With the fight for the cleanup of the Hunters Point Naval Shipyard still in effect, another cleanup in this area has come into the picture. With help from Greenaction, the Huntersville Mothers Society was able to close down the Pacific Gas and Electric Co’s power plant in May 2006. This power plant was greatly affecting residents living in Bayview-Hunters Point, as there were reports of residents who suffered from asthma attacks and chronic nosebleeds. The Huntersville Mothers Society was then also able to stop PG&E from dumping hazardous PCB contaminated soil in a landfill near Kettleman City, an area that is already greatly affected by industrial pollution. Greenaction and the Huntersville Mothers Society will continue to battle for the rights of the 96 percent Latino community in Kettleman City, the 48 percent African American community in Hunters Point and the 40 percent that live below the poverty line.

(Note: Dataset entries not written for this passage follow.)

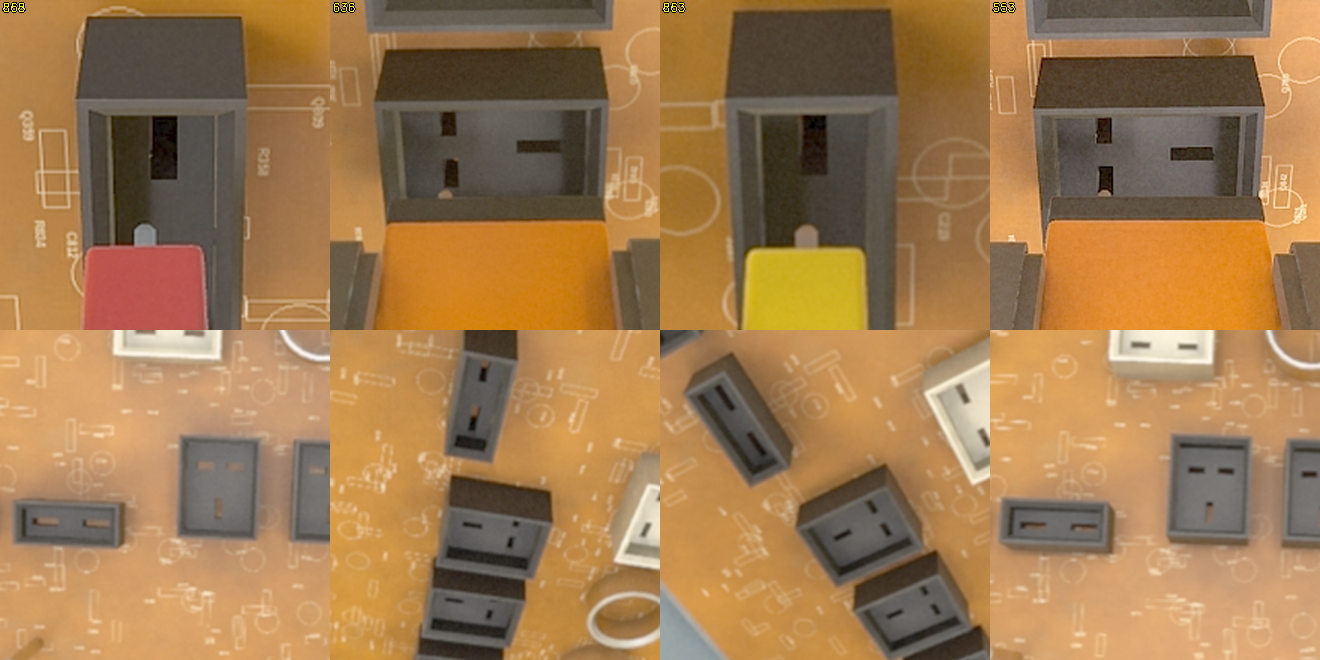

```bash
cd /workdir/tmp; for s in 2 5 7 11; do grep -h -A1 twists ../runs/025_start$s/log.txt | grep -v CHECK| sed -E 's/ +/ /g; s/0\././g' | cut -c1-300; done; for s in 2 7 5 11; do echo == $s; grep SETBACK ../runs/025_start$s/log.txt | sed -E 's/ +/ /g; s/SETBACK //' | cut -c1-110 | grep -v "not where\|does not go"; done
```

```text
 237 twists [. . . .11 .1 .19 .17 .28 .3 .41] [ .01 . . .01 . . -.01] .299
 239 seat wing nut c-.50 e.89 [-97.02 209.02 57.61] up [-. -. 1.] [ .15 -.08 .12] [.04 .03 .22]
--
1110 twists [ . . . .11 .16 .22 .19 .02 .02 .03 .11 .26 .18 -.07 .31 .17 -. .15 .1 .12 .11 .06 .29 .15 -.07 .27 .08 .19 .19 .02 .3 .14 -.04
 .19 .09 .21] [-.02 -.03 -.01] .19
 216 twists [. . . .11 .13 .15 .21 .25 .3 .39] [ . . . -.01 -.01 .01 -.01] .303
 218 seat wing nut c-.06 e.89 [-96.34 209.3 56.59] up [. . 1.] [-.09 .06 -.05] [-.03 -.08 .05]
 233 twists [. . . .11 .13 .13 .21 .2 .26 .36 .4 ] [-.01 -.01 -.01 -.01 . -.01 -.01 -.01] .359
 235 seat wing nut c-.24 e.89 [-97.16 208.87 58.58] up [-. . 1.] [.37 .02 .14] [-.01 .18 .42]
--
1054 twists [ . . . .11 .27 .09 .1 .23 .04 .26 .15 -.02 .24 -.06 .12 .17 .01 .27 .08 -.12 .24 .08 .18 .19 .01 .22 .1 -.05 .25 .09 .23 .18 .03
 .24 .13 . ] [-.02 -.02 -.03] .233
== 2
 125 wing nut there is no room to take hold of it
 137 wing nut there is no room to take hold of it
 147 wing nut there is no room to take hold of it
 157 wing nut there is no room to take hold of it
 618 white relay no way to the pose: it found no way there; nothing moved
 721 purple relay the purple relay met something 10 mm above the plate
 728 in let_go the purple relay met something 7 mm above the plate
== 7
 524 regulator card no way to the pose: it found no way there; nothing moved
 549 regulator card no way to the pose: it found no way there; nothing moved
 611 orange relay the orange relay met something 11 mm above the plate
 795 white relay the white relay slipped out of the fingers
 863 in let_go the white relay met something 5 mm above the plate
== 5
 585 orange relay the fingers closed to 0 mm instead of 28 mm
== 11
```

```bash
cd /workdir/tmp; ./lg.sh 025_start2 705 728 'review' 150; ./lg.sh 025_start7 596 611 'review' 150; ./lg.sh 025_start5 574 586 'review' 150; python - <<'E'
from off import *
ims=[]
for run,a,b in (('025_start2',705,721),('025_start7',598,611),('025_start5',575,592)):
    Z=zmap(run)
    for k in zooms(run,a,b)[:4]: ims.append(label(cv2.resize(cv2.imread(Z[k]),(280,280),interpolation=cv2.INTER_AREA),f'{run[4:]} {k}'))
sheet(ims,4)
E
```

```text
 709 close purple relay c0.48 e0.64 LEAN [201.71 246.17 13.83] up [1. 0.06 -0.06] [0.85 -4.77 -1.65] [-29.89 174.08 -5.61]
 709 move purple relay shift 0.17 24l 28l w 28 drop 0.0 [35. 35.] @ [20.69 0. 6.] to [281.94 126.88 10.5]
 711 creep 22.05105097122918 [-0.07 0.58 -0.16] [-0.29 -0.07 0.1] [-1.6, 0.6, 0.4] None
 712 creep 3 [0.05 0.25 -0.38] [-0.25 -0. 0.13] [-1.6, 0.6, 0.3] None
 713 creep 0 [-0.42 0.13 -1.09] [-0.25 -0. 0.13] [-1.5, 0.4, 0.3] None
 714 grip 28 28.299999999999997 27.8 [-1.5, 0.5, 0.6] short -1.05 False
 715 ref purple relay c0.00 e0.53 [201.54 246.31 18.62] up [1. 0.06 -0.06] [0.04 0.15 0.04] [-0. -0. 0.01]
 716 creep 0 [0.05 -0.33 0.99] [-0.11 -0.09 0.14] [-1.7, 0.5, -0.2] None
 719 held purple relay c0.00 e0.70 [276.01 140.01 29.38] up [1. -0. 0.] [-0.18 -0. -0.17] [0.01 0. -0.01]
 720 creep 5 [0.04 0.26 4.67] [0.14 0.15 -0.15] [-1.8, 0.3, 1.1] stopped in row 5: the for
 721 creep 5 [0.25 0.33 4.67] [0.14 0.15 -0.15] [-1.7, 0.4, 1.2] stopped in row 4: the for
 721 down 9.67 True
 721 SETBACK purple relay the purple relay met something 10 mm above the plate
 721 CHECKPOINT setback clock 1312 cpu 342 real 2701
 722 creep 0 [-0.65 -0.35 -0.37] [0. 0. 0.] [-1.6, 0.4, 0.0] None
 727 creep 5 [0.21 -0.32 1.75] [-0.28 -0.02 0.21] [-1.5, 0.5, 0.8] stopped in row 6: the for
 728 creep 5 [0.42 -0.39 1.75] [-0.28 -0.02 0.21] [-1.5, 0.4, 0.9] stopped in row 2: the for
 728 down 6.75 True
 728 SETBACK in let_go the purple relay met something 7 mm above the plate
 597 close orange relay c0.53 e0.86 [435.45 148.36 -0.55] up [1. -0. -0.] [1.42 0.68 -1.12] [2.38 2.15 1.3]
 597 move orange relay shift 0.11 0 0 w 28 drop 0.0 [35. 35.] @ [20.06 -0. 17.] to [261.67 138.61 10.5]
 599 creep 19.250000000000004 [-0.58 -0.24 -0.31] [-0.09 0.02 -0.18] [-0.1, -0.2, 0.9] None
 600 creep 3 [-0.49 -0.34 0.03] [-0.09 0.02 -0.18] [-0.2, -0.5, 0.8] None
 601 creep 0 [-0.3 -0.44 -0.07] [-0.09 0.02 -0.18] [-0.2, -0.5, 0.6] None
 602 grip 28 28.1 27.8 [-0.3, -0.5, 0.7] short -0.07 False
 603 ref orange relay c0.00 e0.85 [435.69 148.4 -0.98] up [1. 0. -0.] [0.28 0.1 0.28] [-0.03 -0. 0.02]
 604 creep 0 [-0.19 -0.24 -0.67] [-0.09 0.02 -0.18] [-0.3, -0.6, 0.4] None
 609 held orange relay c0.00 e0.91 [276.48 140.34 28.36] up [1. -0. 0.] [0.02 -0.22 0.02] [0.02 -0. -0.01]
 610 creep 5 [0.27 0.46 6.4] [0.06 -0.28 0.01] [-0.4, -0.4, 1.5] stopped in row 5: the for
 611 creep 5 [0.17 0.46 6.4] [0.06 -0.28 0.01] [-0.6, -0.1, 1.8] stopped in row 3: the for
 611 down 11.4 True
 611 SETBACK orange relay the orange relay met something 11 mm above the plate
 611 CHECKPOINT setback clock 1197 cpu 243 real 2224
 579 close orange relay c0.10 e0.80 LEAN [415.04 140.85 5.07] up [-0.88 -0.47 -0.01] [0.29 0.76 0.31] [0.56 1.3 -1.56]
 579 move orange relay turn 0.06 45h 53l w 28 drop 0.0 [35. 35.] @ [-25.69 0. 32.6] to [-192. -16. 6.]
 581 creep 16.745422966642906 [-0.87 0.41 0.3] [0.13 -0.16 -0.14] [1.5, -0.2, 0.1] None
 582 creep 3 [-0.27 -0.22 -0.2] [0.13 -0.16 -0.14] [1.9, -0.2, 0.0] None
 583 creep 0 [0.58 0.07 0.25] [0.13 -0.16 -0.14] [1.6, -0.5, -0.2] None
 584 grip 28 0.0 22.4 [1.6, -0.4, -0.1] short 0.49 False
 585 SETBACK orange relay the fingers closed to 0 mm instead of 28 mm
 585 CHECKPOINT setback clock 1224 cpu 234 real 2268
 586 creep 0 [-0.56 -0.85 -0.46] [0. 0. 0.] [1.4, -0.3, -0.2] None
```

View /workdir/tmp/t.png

=== Protect Indigenous Lands ===
Industries often target sacred lands to avoid laws and regulations. Greenaction works with people of indigenous lands to stop industries and governments who attempt to engage with sacred sites. Greenaction started their campaigning in 1998 to defeat the proposed Ward Valley nuclear waste dump in California's Mojave Desert. Greenaction joined with the Colorado River Native Nations Alliance to control this issue. The Ward Valley dump would threaten the nearby Colorado River along with the sacred lands there. With their help and perseverance, Greenaction celebrates the 113-day stand that was made by native tribes and allies that resulted in the defeat of the proposed nuclear dump. Greenaction works to protect indigenous lands in the US and Mexico. They continue to work closely with the Indigenous Environmental Network to protect indigenous lands from environmental threats.

Other indigenous land campaigns:
- Environmental Justice in Gila River Indian Community, Arizona
- No Hazardous Waste Incinerator in Colorado River Indian Tribes, Arizona
- No Uranium Mill and Radioactive Waste on Sacred Sites in White Mesa Ute Community, Utah
- No Incinerators-in-Disguise in Navajo Nation, Oneida Nation of Wisconsin, Cabazon Band, and other Native Nations
- Protect Sacred Ceremonial Sites in O’ohdam lands in Arizona and Mexico

=== Energy and Climate Justice ===

==== Fossil Fuel Power Plants ====
Greenaction has been working to fight the Avenal Energy fossil fuel plant that was proposed in California. As planned, this fossil fuel plant in the city of Avenal would be 600 megawatts and would use natural gas that emits a wide range of toxic and climate change pollutants. These toxins have already polluted the air of Kings County and the San Joaquin Valley.

==== Nuclear Power ====
Greenaction, as well as other groups, have voiced opposition to the revitalization of nuclear power plants in California, such as the San Onofre plant. Working with members of the Ute tribe and local community of Blanding, Utah to stop the expansion of the Denison Mines White Mesa Uranium Mill.

=== Reduce Diesel Emissions and Pollution ===
Diesel emissions have largely impacted areas like Bayview Hunters Point and the San Joaquin Valley in California. These areas where major highways intersect, such as Highway 41 and Interstate 5, affect surrounding communities because of the large number of diesel trucks that use these highways. Greenaction for Health and Environmental Justice devised a project in order to lower the diesel emissions in certain areas that were affected the most. First, the project was able to pinpoint hot spots that were affected the worst, then Greenaction went around to local businesses, truckers, schools, and residents in Kettleman City and Avenal to educate them on diesel emission issues, such as how diesel idling hot spots were impacting their environment. In the end, Greenaction was able to get nine businesses to sign "Good Neighbor Agreements," meaning that they will follow all anti-idling laws and continue to educate workers on the impacts of idling and unhealthy diesel emissions."With the support of a $25,000 Environmental Justice (EJ) Small Grant from the U.S. Environmental Projection Agency (EPA), Greenaction for Health and the Environment reduced diesel emissions, improving the air quality of Kettleman City and Avenal, where primarily low-income, Spanish-speaking Latino residents live, work, shop, and go to school".